Harnessing CRISPR-Cas9 immunity for genetic engineering

Abstract

CRISPR-Cas encodes an adaptive immune system that defends prokaryotes against infectious viruses and plasmids. Immunity is mediated by Cas nucleases, which use small RNA guides (the crRNAs) to specify a cleavage site within the genome of invading nucleic acids. In type II CRISPR-Cas systems, the DNA-cleaving activity is performed by a single enzyme Cas9 guided by an RNA duplex. Using synthetic single RNA guides, Cas9 can be reprogrammed to create specific double-stranded DNA breaks in the genomes of a variety of organisms, ranging from human cells to bacteria, and thus constitutes a powerful tool for genetic engineering. Here we describe recent advancements in our understanding of type II CRISPR-Cas immunity and how these studies led to revolutionary genome editing applications.
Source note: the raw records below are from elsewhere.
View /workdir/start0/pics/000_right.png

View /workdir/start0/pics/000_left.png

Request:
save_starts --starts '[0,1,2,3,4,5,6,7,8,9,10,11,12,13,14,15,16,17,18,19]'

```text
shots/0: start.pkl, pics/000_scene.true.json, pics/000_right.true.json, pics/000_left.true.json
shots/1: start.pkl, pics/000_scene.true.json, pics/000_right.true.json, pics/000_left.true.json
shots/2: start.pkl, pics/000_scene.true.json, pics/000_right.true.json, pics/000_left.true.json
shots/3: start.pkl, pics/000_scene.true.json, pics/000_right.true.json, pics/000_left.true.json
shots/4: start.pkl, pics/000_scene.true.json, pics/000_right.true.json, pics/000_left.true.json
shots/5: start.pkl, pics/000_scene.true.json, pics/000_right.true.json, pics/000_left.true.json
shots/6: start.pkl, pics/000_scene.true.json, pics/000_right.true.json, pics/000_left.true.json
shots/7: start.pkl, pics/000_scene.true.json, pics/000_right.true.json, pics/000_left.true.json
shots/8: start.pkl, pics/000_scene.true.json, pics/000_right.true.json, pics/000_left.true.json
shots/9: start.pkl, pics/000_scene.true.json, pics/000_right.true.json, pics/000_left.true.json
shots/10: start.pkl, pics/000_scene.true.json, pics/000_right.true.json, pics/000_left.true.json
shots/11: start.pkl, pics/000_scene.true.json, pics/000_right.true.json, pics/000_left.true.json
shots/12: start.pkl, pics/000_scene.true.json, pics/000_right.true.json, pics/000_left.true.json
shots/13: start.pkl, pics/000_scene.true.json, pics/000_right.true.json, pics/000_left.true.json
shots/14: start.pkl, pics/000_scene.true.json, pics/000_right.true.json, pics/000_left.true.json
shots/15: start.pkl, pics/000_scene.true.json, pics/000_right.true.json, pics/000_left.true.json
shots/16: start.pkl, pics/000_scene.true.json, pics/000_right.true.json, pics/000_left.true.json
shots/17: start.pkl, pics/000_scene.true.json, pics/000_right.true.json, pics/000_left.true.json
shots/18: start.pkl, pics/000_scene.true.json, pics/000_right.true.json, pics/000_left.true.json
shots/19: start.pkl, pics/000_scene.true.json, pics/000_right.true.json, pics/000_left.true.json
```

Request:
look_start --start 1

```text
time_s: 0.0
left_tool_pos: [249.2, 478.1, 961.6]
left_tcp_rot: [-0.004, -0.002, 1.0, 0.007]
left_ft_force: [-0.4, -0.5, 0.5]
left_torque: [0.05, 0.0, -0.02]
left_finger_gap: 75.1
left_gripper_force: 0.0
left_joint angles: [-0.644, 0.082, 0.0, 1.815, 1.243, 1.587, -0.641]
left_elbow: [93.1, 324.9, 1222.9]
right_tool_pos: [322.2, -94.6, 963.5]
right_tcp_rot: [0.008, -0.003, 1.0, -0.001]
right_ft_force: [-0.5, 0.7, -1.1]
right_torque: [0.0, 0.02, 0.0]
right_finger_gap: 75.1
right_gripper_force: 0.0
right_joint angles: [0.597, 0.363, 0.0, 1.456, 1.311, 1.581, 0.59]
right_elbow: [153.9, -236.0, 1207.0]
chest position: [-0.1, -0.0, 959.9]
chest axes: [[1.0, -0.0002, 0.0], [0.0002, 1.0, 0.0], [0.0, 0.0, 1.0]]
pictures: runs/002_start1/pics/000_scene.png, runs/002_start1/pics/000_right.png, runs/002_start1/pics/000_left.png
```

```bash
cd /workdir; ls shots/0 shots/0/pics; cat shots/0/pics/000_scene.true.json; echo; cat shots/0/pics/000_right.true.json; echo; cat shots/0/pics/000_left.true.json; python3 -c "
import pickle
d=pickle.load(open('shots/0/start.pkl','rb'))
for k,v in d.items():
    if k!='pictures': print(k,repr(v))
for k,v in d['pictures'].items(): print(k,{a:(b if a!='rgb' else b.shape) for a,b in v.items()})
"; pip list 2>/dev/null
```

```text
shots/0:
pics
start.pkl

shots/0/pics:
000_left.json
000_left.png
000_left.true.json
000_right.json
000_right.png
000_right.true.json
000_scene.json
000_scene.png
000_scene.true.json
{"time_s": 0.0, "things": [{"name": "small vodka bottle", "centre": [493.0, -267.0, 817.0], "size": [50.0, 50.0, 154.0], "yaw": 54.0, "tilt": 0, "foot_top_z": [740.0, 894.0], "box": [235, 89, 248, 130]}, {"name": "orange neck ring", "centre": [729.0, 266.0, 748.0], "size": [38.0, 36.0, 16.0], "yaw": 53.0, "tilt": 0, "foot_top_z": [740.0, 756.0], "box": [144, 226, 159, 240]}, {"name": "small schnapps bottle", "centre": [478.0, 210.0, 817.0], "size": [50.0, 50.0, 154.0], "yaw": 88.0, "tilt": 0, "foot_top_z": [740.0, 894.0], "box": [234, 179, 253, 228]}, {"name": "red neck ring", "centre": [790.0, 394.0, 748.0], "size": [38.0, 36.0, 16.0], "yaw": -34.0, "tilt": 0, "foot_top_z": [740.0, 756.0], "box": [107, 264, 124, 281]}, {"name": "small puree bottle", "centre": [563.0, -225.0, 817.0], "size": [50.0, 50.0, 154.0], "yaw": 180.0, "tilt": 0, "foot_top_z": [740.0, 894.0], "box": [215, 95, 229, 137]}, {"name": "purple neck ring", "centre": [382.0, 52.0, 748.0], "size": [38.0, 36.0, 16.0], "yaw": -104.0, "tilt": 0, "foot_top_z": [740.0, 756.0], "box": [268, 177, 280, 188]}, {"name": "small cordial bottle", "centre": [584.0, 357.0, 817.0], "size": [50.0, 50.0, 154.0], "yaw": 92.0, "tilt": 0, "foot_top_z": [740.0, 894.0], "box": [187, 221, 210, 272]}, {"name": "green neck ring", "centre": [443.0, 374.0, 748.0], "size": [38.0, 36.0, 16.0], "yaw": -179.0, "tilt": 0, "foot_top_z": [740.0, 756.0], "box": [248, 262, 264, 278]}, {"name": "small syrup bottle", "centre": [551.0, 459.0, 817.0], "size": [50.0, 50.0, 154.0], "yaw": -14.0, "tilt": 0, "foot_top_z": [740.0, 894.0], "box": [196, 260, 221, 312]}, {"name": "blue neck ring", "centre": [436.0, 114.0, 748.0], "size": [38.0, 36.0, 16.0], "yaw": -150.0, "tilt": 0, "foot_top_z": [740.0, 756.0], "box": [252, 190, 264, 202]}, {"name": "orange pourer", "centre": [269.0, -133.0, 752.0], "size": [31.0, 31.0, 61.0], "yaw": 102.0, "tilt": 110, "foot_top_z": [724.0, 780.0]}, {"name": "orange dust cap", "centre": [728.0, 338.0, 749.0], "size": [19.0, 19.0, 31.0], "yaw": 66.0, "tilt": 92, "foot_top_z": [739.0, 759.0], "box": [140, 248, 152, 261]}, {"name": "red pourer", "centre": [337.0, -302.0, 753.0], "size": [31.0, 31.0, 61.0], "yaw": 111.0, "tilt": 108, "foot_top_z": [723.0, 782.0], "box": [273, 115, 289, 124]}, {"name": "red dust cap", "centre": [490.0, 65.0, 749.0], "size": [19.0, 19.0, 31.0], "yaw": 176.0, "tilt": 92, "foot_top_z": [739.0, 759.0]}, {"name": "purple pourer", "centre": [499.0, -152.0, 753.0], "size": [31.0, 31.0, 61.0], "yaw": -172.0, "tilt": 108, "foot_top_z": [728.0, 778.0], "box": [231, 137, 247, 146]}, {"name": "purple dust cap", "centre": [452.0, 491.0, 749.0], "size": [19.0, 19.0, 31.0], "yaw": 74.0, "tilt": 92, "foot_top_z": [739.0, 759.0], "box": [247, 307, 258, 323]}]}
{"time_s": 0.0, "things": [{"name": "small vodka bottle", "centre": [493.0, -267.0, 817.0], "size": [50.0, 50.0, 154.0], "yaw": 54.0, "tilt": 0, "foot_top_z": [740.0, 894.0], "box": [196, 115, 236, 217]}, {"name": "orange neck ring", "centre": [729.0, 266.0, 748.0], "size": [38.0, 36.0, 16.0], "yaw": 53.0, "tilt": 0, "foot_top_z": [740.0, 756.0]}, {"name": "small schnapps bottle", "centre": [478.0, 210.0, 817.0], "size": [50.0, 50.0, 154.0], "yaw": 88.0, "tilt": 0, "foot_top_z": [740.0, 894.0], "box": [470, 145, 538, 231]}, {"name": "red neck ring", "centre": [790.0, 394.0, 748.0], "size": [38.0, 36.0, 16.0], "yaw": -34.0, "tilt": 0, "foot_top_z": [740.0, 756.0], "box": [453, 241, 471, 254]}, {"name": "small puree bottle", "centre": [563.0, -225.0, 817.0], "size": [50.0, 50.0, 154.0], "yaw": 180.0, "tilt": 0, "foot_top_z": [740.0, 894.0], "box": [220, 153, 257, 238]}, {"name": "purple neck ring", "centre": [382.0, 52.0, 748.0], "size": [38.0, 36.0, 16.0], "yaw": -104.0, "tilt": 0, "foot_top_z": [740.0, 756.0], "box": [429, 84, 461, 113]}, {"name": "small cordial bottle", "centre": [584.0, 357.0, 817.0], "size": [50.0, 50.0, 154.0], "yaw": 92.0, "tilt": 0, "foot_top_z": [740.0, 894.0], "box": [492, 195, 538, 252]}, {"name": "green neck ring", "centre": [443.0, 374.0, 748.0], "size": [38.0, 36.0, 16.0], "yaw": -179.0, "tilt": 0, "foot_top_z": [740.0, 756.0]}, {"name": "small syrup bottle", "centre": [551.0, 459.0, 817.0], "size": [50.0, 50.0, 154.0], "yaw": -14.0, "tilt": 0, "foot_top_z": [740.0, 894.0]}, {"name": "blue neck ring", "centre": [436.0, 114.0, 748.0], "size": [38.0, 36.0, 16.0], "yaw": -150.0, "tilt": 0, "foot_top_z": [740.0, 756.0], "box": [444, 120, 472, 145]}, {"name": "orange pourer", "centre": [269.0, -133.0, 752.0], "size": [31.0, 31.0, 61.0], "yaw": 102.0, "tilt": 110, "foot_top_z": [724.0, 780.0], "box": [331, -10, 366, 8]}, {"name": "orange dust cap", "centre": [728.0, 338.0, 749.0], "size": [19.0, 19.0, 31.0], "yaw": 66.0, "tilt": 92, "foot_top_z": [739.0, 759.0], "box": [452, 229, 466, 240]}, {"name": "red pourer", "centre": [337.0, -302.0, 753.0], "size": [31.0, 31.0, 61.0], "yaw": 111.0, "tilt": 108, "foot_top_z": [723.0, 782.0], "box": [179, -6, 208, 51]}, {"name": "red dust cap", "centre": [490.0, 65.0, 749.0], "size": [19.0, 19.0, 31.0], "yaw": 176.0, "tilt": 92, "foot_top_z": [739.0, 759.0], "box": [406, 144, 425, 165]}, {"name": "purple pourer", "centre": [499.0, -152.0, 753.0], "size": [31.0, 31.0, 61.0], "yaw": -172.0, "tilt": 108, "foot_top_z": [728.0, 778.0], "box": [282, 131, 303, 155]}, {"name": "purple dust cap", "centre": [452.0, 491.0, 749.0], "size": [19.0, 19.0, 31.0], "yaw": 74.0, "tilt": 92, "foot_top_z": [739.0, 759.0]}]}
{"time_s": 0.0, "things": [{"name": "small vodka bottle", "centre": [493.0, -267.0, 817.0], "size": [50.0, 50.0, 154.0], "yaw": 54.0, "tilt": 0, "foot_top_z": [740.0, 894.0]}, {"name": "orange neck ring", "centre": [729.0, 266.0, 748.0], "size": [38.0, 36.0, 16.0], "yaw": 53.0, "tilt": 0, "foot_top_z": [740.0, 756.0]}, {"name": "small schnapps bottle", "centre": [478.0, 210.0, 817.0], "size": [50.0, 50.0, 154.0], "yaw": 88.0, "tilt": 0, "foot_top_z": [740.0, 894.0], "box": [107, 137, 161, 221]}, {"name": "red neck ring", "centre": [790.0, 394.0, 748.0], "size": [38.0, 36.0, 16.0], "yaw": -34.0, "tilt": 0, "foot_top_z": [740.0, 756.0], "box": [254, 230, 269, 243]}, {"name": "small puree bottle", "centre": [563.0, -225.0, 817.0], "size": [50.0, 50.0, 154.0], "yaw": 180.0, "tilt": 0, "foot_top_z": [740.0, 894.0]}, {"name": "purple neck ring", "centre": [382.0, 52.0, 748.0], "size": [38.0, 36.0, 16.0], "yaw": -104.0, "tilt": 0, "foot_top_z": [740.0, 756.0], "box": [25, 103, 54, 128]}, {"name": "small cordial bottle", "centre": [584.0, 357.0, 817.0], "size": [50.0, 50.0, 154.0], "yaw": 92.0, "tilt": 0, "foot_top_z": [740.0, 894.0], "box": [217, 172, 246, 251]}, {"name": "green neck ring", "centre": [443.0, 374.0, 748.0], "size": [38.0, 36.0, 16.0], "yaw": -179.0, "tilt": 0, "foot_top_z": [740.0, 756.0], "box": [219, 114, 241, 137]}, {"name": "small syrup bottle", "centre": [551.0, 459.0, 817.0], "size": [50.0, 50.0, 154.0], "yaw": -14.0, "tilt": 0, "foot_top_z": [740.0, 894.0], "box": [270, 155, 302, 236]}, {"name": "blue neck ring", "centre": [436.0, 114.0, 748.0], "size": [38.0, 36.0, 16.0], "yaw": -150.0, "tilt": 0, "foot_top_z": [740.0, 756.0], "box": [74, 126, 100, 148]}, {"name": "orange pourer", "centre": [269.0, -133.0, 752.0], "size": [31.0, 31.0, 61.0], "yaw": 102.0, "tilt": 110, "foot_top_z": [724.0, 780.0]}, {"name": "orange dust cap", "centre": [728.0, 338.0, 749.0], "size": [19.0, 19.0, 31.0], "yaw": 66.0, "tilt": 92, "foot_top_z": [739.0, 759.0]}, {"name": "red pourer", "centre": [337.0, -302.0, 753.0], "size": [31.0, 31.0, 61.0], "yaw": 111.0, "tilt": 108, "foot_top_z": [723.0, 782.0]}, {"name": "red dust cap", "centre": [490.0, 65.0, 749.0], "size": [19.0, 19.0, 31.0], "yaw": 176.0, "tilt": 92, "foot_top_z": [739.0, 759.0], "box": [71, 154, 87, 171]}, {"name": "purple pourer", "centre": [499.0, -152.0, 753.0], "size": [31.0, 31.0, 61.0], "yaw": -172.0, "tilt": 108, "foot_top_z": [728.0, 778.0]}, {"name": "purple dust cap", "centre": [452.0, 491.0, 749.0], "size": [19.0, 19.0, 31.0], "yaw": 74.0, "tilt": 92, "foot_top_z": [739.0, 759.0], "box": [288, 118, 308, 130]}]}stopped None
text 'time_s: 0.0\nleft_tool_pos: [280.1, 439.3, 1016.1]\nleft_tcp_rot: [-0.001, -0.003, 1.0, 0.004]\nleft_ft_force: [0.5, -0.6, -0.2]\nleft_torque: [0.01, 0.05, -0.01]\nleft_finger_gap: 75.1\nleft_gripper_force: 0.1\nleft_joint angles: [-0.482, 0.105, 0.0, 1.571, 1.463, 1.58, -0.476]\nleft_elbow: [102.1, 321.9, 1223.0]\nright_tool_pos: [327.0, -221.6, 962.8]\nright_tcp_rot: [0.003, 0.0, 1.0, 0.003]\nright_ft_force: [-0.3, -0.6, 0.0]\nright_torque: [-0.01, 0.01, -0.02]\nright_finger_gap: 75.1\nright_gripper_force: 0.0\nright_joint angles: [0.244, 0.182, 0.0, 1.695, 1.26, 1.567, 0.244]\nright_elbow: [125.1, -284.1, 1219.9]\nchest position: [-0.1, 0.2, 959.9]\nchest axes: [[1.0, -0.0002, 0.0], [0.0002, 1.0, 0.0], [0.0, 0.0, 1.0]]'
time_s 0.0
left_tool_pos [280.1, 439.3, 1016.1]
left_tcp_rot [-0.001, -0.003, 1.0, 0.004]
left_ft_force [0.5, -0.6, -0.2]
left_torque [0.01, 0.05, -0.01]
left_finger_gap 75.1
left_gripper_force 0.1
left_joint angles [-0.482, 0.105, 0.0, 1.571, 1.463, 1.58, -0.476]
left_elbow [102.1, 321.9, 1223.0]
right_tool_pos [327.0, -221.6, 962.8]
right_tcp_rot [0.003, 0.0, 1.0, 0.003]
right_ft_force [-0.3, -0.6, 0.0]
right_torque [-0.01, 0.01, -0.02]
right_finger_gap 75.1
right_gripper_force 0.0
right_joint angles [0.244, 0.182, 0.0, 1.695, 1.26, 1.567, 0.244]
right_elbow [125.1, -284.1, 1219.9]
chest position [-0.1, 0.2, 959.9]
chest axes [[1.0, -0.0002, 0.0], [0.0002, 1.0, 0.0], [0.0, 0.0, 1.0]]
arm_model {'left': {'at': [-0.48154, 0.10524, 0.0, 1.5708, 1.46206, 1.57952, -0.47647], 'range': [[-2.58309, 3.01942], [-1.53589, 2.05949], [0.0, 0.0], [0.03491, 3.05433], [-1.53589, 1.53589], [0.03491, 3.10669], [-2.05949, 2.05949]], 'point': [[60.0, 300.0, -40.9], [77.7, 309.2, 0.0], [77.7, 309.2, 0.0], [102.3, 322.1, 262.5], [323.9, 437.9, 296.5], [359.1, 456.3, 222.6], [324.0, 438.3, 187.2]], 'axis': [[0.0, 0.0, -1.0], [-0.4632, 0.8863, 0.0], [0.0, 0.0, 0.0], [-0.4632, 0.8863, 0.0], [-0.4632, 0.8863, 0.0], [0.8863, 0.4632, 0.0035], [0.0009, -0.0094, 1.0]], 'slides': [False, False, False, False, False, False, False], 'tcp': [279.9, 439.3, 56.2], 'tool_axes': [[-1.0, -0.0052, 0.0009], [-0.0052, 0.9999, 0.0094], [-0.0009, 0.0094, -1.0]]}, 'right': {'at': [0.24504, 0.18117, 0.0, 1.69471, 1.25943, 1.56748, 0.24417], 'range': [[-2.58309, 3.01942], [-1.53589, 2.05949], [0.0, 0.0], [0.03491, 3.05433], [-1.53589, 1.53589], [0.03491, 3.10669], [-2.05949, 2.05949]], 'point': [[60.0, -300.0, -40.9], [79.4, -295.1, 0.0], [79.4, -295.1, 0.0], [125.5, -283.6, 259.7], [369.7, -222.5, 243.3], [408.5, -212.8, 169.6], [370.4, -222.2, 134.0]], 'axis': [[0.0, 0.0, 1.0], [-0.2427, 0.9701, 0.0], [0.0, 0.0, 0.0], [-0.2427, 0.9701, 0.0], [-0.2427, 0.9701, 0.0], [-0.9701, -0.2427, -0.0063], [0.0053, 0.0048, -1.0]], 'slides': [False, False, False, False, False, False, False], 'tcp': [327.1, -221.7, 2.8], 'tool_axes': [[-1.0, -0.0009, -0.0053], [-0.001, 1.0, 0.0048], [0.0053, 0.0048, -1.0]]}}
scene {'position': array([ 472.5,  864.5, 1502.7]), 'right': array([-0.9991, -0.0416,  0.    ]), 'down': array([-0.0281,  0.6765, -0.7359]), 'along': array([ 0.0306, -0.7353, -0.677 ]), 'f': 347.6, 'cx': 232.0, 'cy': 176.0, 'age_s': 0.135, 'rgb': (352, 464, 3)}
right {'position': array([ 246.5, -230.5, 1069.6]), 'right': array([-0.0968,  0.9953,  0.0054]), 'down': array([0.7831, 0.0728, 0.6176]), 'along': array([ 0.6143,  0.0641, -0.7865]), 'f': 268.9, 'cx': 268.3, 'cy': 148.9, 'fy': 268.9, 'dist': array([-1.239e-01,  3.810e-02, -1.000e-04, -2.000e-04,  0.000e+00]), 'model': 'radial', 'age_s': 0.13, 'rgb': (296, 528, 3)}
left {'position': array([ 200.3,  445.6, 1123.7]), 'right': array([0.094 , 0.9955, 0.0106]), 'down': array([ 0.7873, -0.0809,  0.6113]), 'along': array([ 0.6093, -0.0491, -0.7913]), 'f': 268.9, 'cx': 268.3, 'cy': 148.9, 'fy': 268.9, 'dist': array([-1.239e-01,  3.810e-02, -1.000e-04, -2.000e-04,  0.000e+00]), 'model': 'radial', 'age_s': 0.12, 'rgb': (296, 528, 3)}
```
Figure 1. Cas9-based genetic applications

(A) Wild-type Cas9 loaded with a single guide RNA (sgRNA) generates dsDNA breaks that can be used to introduce target mutations. Chromosomal breaks can be repaired by non-homologous end joining (NHEJ), creating indels that introduce knock-out frameshift mutations. If a sequence homologous to the Cas9 target is provided (the editing template; either linear dsDNA or a short oligonucleotide), the break can be repaired by homologous recombination. In this case, site-specific mutations in the editing template can also be incorporated in the genome. (B) A catalytically dead Cas9 (dCas9, containing mutations in both the RuvC and HNH actives sites) can be used as an RNA-guided DNA binding protein that can repress both transcription initiation when bound to promoter sequences or transcription elongation when bound to the template strand within an open reading frame. Arrows indicate transcription start sites.